10. Un método in vitro para detectar al menos dos moléculas interaccionantes en una célula utilizando un grupo de al menos una primera y una segunda sondas moleculares, cada sonda provista de un colorante donde dichos colorantes juntos permiten la transferencia de energía y comprendiendo cada sonda un dominio de unión capaz de unirse específicamente a una molécula de interés diferente, donde dichas sondas están provistas adicionalmente de un grupo reactivo que no está implicado en la unión a la molécula de interés y capaz de unirse específicamente a una sustancia formadora de puentes, permitiendo la yuxtaposición de dichas al menos primera y segunda sondas después de la unión a dicha molécula de interés de manera que haya un aumento de la probabilidad de transferencia de energía entre dichos colorantes, donde un grupo reactivo de dicha primera sonda no es reactivo directamente con dicha segunda sonda, que comprende:

\quad: proporcionar un grupo de sondas

\quad: proporcionar una muestra que comprende una célula

\quad: -poner en contacto dicha muestra con dicho grupo de sondas

\quad: -en condiciones que permiten yuxtaponer dichas sondas sobre dichas moléculas interaccionantes

\quad: - poner en contacto dichas sondas con una sustancia capaz de conectar al menos un grupo reactivo de dicha primera sonda con dicha segunda sonda, y

\quad: -detectar la yuxtaposición de dichas sondas por medio de FRET para detectar dichas moléculas interaccionantes.

11. Un método de acuerdo con la reivindicación 10, donde dicha sustancia permite yuxtaponer dichos colorantes a una distancia de 0,2-10 nanómetros (2 a 100 \ring{A}ngstroms) entre sí.

12. Un método de acuerdo con la reivindicación 10 u 11, donde dicho grupo reactivo comprende biotina y donde dicha sustancia comprende avidina o estreptavidina.

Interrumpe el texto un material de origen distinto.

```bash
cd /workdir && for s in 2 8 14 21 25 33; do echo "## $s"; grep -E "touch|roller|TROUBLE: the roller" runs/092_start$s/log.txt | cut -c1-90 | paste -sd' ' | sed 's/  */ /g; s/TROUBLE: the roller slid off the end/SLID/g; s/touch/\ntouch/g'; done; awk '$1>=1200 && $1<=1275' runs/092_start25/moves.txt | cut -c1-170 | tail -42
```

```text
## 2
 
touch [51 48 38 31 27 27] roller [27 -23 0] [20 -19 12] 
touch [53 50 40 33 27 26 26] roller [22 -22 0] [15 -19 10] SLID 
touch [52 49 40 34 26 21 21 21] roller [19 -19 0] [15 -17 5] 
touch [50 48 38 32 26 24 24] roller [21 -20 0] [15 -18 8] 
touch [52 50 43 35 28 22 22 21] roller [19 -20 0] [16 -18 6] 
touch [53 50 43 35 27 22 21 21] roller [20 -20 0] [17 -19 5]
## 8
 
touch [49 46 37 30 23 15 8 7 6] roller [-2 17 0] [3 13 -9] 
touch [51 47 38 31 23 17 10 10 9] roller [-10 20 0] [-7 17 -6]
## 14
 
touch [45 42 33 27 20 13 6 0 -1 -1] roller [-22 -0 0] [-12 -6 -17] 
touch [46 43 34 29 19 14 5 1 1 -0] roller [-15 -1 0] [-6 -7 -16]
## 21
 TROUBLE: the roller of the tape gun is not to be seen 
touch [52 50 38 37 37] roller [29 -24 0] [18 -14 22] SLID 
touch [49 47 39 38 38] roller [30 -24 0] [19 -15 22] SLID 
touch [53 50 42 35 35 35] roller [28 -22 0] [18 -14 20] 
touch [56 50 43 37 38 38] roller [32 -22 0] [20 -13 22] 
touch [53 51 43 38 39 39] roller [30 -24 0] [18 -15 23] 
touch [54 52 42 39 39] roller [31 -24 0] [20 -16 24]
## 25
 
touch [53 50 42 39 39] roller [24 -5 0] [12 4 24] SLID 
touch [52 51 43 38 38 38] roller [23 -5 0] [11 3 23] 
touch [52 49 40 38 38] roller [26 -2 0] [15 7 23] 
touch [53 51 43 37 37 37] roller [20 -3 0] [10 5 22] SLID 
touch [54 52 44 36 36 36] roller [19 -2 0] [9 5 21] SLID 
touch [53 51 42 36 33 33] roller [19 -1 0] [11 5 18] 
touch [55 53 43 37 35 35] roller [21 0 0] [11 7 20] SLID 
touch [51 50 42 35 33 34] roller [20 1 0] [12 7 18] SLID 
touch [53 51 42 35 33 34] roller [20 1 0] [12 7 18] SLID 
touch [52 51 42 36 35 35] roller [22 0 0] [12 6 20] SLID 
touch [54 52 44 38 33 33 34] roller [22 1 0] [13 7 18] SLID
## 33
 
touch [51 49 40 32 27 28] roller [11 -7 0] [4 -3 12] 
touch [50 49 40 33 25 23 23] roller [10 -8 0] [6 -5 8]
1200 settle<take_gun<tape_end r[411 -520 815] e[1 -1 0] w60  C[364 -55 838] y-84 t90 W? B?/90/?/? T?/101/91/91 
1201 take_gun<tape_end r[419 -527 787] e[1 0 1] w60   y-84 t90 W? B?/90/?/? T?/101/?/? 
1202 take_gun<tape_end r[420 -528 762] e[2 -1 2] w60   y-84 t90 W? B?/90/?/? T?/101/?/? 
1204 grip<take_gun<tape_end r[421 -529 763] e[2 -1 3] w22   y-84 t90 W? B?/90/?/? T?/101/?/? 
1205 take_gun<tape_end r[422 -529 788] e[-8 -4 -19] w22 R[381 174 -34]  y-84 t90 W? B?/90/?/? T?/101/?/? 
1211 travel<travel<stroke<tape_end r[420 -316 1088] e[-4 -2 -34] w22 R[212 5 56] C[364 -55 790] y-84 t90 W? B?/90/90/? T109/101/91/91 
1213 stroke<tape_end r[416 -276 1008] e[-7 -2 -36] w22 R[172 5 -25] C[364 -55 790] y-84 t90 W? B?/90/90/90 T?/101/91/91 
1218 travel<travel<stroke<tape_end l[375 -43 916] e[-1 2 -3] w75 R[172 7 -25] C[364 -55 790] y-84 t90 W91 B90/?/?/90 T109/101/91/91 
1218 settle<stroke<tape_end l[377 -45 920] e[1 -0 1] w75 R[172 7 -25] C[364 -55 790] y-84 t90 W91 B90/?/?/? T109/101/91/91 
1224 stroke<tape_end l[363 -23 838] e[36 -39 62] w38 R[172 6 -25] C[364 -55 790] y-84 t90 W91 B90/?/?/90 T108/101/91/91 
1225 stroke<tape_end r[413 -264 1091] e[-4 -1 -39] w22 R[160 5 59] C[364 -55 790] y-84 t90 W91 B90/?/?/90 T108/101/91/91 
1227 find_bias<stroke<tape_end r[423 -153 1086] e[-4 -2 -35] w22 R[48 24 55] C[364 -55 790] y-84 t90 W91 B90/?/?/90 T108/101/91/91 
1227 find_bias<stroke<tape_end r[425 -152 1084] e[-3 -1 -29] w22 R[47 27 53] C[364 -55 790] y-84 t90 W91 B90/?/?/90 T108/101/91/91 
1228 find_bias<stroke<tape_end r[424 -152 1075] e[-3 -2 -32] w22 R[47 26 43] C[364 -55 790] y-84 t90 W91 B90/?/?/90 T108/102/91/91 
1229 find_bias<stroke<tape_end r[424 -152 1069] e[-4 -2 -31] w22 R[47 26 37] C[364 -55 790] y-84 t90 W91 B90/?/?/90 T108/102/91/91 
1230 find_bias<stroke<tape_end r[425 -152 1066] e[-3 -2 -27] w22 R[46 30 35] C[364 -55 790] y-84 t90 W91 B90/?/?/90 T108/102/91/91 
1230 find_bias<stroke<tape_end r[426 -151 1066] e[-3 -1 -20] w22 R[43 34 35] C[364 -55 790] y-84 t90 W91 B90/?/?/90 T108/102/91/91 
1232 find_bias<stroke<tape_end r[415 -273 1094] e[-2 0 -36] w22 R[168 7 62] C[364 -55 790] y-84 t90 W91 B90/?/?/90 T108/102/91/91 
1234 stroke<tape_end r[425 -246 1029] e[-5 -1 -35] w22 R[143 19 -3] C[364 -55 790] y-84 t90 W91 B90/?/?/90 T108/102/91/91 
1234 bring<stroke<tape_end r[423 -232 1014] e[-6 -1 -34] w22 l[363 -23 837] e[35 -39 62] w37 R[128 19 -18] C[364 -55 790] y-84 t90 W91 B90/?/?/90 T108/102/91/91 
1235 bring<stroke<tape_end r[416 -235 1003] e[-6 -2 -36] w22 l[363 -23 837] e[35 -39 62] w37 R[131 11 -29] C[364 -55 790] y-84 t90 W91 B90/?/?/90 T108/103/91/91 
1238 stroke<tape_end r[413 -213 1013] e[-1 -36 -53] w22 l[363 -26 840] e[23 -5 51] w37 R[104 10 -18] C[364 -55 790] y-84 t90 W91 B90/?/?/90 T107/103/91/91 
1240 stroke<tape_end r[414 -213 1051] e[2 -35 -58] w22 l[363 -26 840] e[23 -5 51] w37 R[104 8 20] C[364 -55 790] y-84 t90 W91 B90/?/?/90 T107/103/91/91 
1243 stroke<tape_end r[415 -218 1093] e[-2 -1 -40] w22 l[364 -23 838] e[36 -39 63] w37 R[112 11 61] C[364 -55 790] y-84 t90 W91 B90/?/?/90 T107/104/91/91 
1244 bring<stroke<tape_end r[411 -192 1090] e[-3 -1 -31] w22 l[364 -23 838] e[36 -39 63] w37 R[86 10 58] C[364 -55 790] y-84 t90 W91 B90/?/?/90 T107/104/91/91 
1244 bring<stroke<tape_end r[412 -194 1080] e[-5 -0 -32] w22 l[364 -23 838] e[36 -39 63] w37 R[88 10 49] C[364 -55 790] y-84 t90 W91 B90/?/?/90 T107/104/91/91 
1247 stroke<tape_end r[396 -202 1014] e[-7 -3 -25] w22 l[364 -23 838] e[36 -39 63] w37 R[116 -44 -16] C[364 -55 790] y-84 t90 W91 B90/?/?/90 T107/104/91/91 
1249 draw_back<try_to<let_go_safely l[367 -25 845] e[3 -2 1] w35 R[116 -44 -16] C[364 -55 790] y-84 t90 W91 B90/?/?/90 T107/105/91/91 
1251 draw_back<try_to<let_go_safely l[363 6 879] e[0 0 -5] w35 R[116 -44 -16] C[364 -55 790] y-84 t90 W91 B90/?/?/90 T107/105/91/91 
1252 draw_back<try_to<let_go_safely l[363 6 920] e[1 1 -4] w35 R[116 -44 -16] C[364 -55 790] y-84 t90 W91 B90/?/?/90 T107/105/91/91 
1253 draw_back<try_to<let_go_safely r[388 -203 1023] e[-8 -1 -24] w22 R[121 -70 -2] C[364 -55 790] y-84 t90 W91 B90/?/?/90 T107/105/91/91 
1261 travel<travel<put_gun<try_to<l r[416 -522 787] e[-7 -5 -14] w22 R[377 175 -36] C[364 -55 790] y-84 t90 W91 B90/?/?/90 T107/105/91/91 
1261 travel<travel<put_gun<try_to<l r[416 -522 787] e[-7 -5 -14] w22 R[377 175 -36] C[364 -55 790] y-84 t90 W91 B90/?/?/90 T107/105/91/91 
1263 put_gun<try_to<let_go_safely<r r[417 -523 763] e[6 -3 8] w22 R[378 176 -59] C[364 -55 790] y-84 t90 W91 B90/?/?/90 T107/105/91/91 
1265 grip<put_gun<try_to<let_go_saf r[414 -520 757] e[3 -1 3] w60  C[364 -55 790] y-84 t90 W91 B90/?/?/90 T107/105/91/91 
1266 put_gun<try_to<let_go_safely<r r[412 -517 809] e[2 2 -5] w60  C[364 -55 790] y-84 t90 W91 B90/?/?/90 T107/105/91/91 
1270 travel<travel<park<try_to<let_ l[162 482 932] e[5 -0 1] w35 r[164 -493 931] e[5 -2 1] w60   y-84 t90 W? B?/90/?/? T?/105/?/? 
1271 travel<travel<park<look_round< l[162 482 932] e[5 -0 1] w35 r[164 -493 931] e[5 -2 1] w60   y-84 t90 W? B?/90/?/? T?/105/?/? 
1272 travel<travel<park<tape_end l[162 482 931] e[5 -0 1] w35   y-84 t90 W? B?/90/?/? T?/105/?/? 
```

13. Un método de acuerdo con una cualquiera de las reivindicaciones 10 a 12 que incluye la tinción de dicha muestra para al menos un marcador celular para definir una población de células diana que comprende poner en contacto dicha muestra con un compuesto capaz de unirse selectivamente a dicho marcador celular, donde dicho marcador celular es preferiblemente una agrupación de antígenos de diferenciación (CD).

14. Un método de acuerdo con una cualquiera de las reivindicaciones 10 a 13, donde al menos una de dichas moléculas es una sustancia proteinácea, un ácido nucleico, una molécula lipídica o un carbohidrato.

15. Un método de acuerdo con una cualquiera de las reivindicaciones 10 a 14 que permite la detección a nivel de células individuales, utilizando preferiblemente citometría de flujo.

16. Un kit de diagnóstico que comprende un grupo de sondas de acuerdo con una cualquiera de las reivindicaciones 1 a 9.

17. Un kit de acuerdo con la reivindicación 16, que comprende adicionalmente la sustancia formadora de puentes.

18. El uso de un grupo de sondas de acuerdo con una cualquiera de las reivindicaciones 1 a 9 o un método de acuerdo con una cualquiera de las reivindicaciones 10 a 15 para escrutar un compuesto que afecta a la interacción entre dos o más moléculas en una célula.